Interview with the eternal Tim Rozon of 'Wynonna Earp'
For a man who has been trapped under a well for over 100 years, Tim Rozon hasn't aged at all. More importantly, Rozon beats with the heart of youthful exuberance, which fuels every episode of Wynonna Earp that he co-stars in. As Earp's rocky love interest Doc Holliday, Rozon oozes with charm and machismo, not to mention the kind of rogue quality that Harrison Ford fueled Han Solo and Indiana Jones with. The Syfy Channel series has just finished airing its second season, both funnier and darker than its first. Based on the series of comics created and written by Beau Smith, Earp has become among the most addictive of genre TV shows, and a large part of that is due to Rozon's take on Holliday.
Mikey Sutton: Let's start off with something incredibly important. The Stache. It's incredible. In fact, it looks too good to be real. It's not CGI, is it? How long did it take to grow? Tim Rozon: My Stache thanks you. It is not CGI; it's the real deal Holyfield, and actually it takes about just over three months to grow and then we film for almost six months. So that's a long time to look like Tom Selleck.

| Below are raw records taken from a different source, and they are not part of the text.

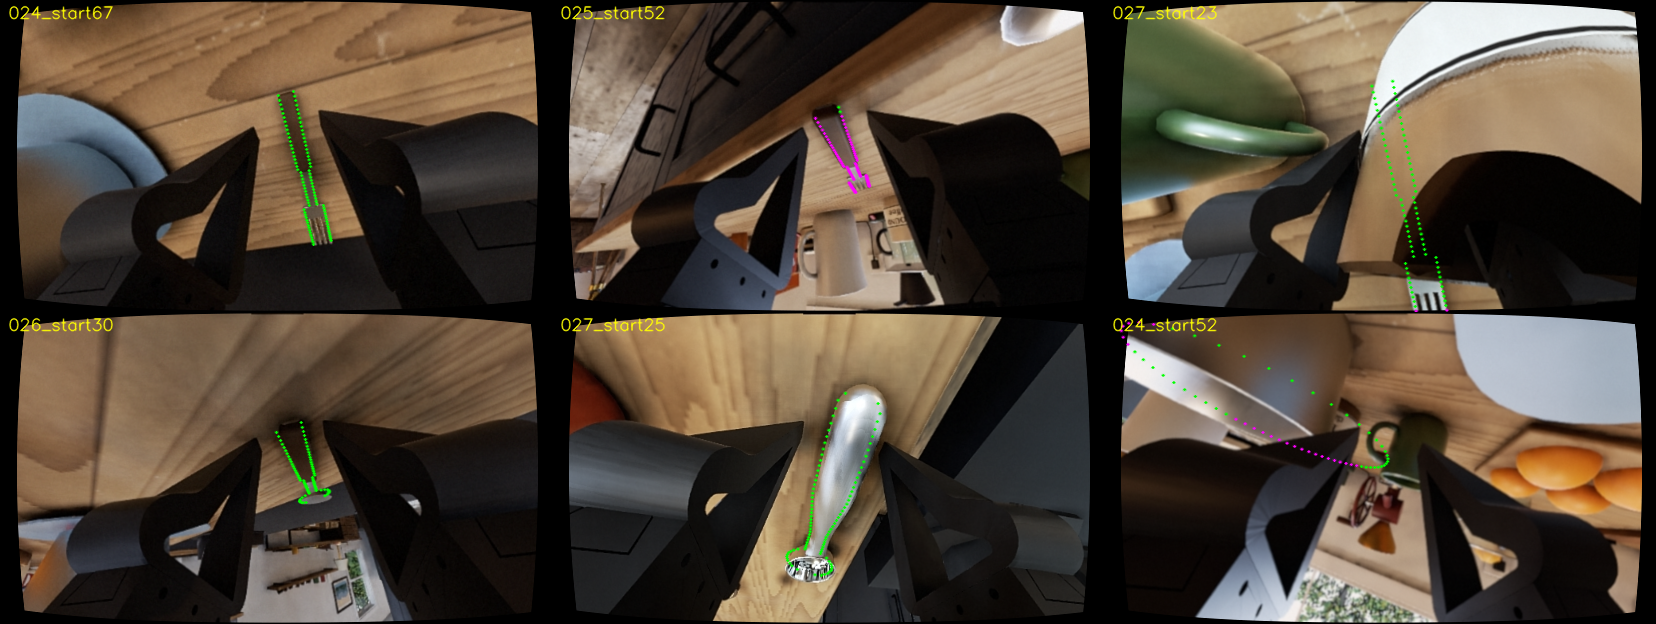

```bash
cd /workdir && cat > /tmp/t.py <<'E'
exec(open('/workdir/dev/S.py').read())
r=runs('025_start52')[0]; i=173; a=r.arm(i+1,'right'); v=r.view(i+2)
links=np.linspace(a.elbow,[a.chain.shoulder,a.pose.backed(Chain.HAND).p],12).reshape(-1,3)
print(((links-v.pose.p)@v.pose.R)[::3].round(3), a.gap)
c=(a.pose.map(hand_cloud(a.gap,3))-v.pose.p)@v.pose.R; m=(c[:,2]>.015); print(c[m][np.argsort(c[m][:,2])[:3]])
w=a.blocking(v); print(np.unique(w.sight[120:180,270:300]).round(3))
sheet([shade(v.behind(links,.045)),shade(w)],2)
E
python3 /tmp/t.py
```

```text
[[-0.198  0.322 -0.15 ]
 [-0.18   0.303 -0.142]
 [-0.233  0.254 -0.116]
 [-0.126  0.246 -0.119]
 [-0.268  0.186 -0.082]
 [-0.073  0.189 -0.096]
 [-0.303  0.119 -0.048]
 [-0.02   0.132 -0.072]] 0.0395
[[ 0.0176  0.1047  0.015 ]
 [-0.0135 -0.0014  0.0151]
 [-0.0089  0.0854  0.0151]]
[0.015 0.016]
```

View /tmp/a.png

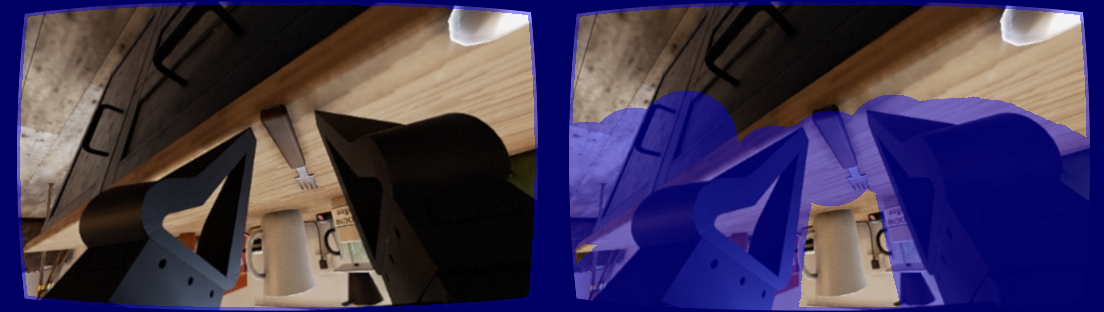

M: Whose idea was The Stache? T: Well I'm guessing it was Doc's...? I knew when I got the part of such an iconic character that I would have to do him justice. I mean, this is Doc friggin' Holliday we're talking about here. In researching him I saw he actually had a substantial Stache, so I did my best to encompass it. M: There's barely anything on you in Wikipedia. How can we be sure that you don't really work with the Black Badge Division in real life and they simply redacted your biography? T: You can't be and I might. Best motto is "DTA." Don't trust anybody; well, except dudes who have a nice moustache. M: Seriously, though, when did you decide to become an actor? Who were your inspirations? T: Cliché, I know, but I've always known. It's been my dream since I was a little kid doing theatre. The first time I saw River Phoenix in Stand By Me is when I knew I wanted to be an actor. He was so vulnerable; it inspired me deeply. M: What was your first on-screen role? In this century, that is. I have this feeling you've been around for a couple of hundred years. T: I played a dandy man in a production of The Great Gatsby many moons ago. I was like a fish out of water and I can't believe I ever got hired again (grins).
M: As Doc Holliday, you have the charisma of Clark Gable and the enigmatic presence of spaghetti Western Clint Eastwood. How much of the character came from your own personal interpretation? T: (Laughs). Thanks. That's quite a mash up! It's corny to say but this character has always been inside me and I couldn't wait to play it. It just needed to happen. I was destined to play this role. M: Were you familiar with the comic book Wynonna Earp before you auditioned for the part? T: I knew who IDW was because I was reading Locke and Key at the time but I didn't find Beau's original books until after. M: What comics did you read growing up? Do you still collect them? T: As a kid I loved Spider-Man and TMNT and a book called The 'Nam. I collected a lot of books and I still do now. I have a pretty huge Silver Age collection including a complete run of The Silver Surfer. My all-time fave. M: What was the experience like co-writing Earp comics with her creator Beau Smith? T: It was a dream come true. It was scary and overwhelming and yet Beau always made it fun and inspiring. He is a great man and a better teacher. He's so tough on the outside but kind of a softy on the inside and he always tells you how it is. I have the most respect and admiration for the man. Honestly, working with him on those books were definitely highlights of my life. We had a riot together and we work really well as a team.
M: At the end of Stanley Kubrick's 1980 version of The Shining, there's a portrait of party goers in the '20s, and Jack Nicholson was in it. He'd always been there. So if we find a decrepit pub from the 1800s, and there's a picture with you in it, should we be surprised? T: Not in the least. M: All kidding aside, like RDJ's Tony Stark and Harrison Ford's Indiana Jones, you get so in-depth in your role that I don't see the acting anymore; I see Doc Holliday. How much of the character is similar to you in terms of personality? T: Apples and blood oranges. I'm more of a simple guy than Doc is on the show. I like to work, read comic books, and fish and Doc...well, he just literally got back from Hell in Season 2. So yeah, I'd say we're different. M: The entire cast seems to love one another in real life. How much fun is it to work with them? Any particularly funny behind-the-scenes misadventures to tell? T: Everyday with Dom [Dominique Provost-Chalkley] is a blast. She's always happy and her energy is infectious. Everyday is full of misadventures, that's why we do this job. To play and be foolish and have fun.